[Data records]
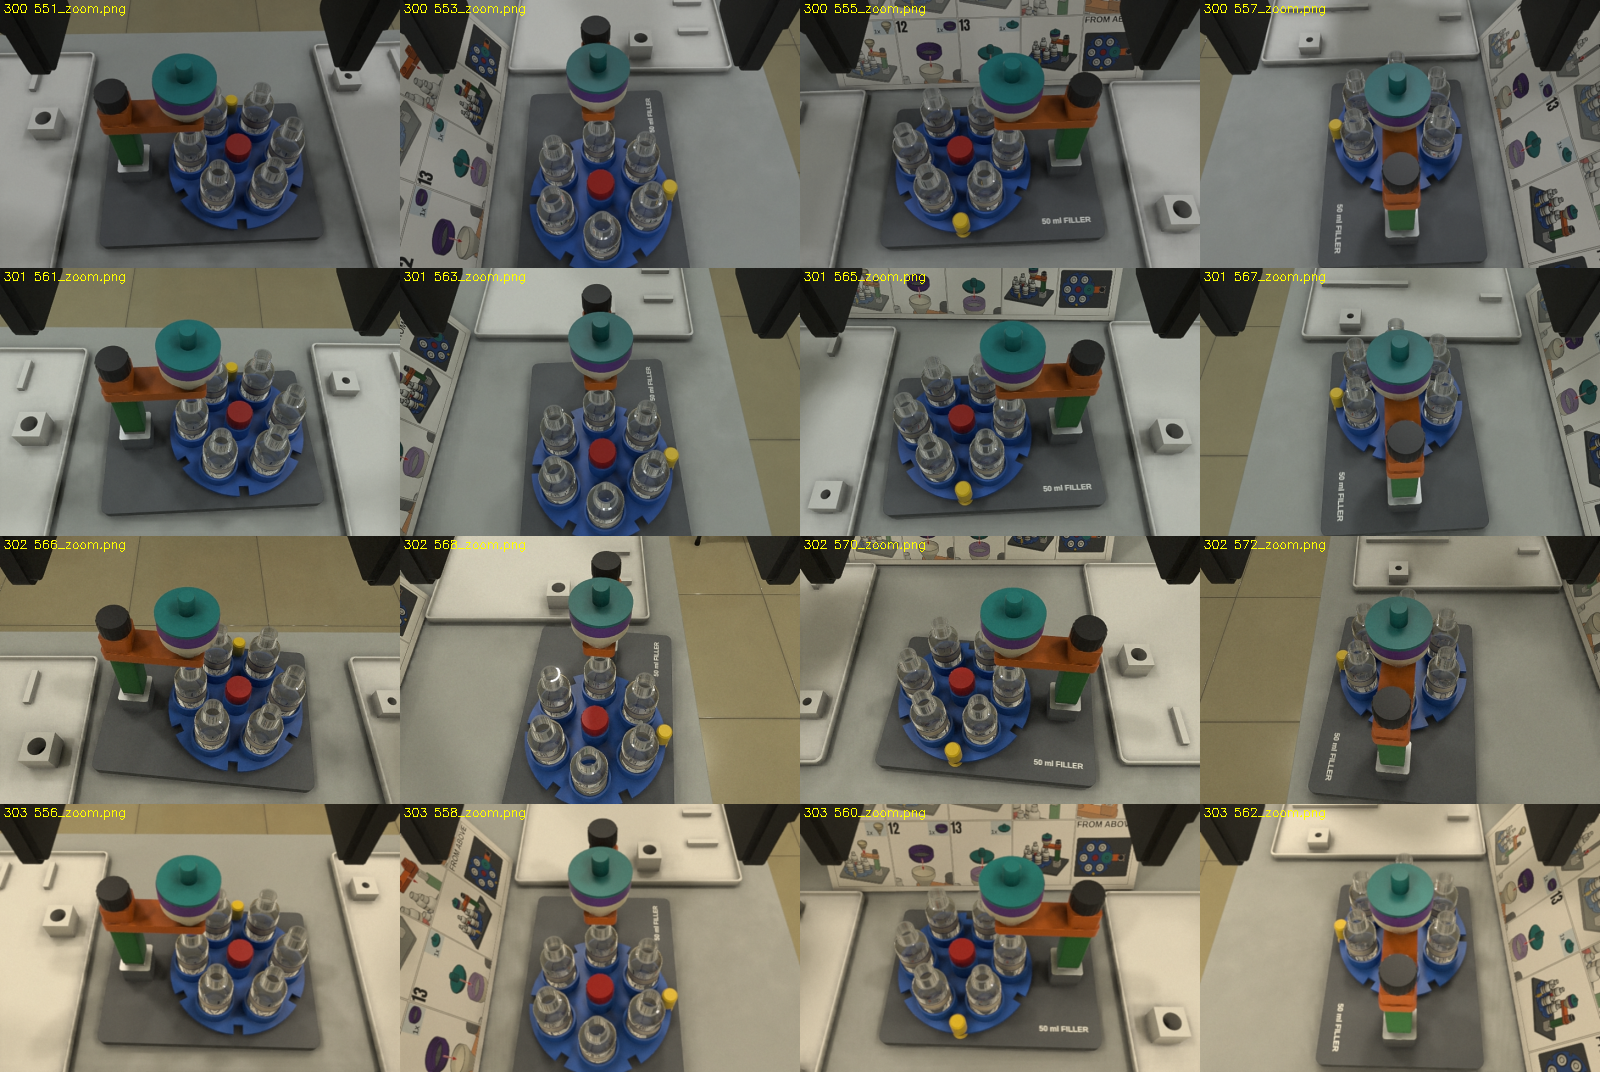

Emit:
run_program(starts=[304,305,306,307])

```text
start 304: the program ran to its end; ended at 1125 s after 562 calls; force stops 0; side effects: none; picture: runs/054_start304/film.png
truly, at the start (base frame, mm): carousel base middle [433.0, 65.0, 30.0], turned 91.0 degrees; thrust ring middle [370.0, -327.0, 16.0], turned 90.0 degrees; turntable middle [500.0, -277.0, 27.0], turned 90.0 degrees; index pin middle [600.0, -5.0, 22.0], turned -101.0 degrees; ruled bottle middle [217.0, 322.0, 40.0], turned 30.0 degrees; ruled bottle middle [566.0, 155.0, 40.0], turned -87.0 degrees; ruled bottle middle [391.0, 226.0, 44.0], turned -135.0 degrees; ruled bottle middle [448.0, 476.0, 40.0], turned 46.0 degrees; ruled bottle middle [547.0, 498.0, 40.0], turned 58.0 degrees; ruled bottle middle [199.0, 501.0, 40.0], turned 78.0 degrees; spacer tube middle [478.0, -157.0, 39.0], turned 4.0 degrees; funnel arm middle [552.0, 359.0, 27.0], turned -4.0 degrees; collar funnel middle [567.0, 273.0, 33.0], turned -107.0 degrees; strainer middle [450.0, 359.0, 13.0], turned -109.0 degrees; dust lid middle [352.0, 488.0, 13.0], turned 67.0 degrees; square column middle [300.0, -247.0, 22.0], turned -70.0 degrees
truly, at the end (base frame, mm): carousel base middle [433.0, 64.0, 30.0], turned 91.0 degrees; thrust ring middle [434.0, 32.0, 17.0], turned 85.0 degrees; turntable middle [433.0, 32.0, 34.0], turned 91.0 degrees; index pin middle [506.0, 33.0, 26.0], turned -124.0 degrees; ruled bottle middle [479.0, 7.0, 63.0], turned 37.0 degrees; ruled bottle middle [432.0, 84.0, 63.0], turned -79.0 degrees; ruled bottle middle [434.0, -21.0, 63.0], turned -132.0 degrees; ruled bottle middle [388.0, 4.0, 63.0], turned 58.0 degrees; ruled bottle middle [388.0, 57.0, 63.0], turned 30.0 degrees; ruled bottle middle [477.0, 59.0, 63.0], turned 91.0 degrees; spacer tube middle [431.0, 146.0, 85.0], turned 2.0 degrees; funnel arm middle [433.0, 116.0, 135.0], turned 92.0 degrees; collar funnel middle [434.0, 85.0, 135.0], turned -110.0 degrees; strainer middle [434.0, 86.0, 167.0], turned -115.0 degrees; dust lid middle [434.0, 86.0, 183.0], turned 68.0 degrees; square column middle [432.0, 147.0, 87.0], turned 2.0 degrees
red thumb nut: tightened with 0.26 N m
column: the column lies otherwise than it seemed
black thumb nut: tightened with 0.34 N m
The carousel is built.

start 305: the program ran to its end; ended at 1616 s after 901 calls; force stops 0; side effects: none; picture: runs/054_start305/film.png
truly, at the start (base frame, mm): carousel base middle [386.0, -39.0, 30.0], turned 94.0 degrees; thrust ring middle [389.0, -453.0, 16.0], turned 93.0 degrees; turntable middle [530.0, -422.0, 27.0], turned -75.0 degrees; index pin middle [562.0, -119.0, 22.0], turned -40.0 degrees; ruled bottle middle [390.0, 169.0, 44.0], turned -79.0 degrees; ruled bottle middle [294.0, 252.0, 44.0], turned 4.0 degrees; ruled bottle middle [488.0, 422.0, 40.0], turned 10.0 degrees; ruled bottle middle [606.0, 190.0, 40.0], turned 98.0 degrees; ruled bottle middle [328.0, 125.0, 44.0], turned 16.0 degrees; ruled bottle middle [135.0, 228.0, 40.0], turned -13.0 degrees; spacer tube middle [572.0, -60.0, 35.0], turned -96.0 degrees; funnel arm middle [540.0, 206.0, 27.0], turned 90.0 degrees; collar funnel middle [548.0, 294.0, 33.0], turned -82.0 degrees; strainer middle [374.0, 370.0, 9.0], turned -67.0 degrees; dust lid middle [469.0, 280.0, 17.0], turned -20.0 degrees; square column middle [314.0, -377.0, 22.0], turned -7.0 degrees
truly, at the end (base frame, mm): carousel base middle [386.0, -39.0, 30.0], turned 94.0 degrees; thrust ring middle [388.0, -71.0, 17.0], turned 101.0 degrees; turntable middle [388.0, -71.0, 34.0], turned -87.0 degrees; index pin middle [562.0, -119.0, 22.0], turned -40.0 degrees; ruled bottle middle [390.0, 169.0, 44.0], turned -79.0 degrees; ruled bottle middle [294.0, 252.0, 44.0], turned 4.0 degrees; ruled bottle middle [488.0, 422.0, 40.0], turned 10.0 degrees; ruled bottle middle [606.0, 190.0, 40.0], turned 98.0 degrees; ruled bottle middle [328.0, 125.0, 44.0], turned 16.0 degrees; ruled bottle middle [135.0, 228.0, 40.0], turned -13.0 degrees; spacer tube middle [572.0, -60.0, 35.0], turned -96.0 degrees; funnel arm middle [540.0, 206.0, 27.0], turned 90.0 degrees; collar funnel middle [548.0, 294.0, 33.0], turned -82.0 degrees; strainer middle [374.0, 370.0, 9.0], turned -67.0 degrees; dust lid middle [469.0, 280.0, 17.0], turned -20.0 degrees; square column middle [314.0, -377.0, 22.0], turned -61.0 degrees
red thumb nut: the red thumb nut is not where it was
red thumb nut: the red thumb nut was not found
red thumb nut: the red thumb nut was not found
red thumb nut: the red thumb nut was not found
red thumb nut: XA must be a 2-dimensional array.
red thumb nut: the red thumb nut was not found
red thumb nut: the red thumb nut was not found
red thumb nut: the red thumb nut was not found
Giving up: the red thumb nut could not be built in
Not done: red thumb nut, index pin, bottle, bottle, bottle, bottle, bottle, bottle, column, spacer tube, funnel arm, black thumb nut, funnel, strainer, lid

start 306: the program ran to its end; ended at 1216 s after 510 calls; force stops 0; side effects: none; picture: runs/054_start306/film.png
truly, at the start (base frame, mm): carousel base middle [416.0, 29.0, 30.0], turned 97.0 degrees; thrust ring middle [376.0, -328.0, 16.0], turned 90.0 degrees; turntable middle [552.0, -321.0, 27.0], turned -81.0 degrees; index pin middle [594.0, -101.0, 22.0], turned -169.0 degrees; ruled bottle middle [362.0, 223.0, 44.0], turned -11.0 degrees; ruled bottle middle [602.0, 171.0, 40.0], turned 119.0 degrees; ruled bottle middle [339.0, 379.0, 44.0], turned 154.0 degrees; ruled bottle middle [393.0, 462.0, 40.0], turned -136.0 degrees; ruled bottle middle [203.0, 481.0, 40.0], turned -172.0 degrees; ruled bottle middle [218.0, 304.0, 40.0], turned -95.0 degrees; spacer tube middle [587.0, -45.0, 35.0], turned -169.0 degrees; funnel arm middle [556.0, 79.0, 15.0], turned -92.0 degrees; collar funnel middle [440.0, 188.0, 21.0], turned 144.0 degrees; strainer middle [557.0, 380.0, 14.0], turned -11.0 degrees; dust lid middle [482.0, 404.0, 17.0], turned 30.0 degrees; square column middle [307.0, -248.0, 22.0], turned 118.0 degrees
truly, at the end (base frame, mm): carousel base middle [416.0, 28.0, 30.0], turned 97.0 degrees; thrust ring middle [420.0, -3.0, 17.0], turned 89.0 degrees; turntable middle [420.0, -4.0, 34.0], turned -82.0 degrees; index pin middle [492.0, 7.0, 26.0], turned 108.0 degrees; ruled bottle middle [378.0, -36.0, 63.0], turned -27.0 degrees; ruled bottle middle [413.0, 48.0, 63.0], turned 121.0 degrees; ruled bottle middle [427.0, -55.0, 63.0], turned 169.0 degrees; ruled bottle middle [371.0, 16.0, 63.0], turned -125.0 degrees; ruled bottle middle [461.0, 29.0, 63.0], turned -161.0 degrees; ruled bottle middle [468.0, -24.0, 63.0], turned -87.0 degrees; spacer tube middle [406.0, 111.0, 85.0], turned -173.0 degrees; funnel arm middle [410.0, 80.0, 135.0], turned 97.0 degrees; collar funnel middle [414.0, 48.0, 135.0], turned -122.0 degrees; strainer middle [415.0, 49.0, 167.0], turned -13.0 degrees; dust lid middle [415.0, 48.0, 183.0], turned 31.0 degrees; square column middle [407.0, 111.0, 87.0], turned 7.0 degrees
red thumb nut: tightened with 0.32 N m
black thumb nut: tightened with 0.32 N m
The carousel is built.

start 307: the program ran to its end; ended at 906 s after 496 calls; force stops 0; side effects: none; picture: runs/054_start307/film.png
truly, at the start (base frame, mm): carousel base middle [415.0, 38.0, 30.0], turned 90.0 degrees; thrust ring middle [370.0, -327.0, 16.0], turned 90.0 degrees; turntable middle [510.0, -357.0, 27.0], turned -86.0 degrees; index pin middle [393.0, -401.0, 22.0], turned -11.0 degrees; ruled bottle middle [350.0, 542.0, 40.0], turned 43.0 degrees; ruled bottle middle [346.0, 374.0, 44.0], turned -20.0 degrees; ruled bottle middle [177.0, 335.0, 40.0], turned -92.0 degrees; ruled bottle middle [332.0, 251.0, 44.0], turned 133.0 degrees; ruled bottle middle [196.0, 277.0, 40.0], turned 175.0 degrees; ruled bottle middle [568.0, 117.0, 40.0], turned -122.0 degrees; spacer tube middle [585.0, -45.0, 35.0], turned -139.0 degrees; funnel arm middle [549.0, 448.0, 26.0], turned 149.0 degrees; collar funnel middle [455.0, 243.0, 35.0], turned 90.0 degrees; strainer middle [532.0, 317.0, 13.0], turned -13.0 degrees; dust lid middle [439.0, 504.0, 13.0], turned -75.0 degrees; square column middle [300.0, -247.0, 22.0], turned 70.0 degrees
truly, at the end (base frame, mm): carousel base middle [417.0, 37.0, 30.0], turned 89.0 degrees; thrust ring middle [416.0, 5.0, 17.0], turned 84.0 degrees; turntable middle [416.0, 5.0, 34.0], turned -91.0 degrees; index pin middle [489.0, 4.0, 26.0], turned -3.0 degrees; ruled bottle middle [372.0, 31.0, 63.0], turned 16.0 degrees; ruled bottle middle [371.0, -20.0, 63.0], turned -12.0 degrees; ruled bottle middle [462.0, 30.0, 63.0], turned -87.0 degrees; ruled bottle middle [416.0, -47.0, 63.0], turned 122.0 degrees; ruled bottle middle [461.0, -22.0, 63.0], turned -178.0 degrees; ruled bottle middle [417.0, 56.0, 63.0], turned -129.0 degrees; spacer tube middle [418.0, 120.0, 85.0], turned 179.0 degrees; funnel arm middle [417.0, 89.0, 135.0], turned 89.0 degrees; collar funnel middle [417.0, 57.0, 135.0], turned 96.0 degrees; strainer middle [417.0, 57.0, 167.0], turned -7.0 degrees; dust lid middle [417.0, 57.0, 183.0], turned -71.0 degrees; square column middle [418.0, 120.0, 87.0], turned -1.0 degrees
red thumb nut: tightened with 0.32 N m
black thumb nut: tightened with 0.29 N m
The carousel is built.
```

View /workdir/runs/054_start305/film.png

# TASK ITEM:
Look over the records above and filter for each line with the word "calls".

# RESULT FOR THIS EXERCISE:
start 304: the program ran to its end; ended at 1125 s after 562 calls; force stops 0; side effects: none; picture: runs/054_start304/film.png
start 305: the program ran to its end; ended at 1616 s after 901 calls; force stops 0; side effects: none; picture: runs/054_start305/film.png
start 306: the program ran to its end; ended at 1216 s after 510 calls; force stops 0; side effects: none; picture: runs/054_start306/film.png
start 307: the program ran to its end; ended at 906 s after 496 calls; force stops 0; side effects: none; picture: runs/054_start307/film.png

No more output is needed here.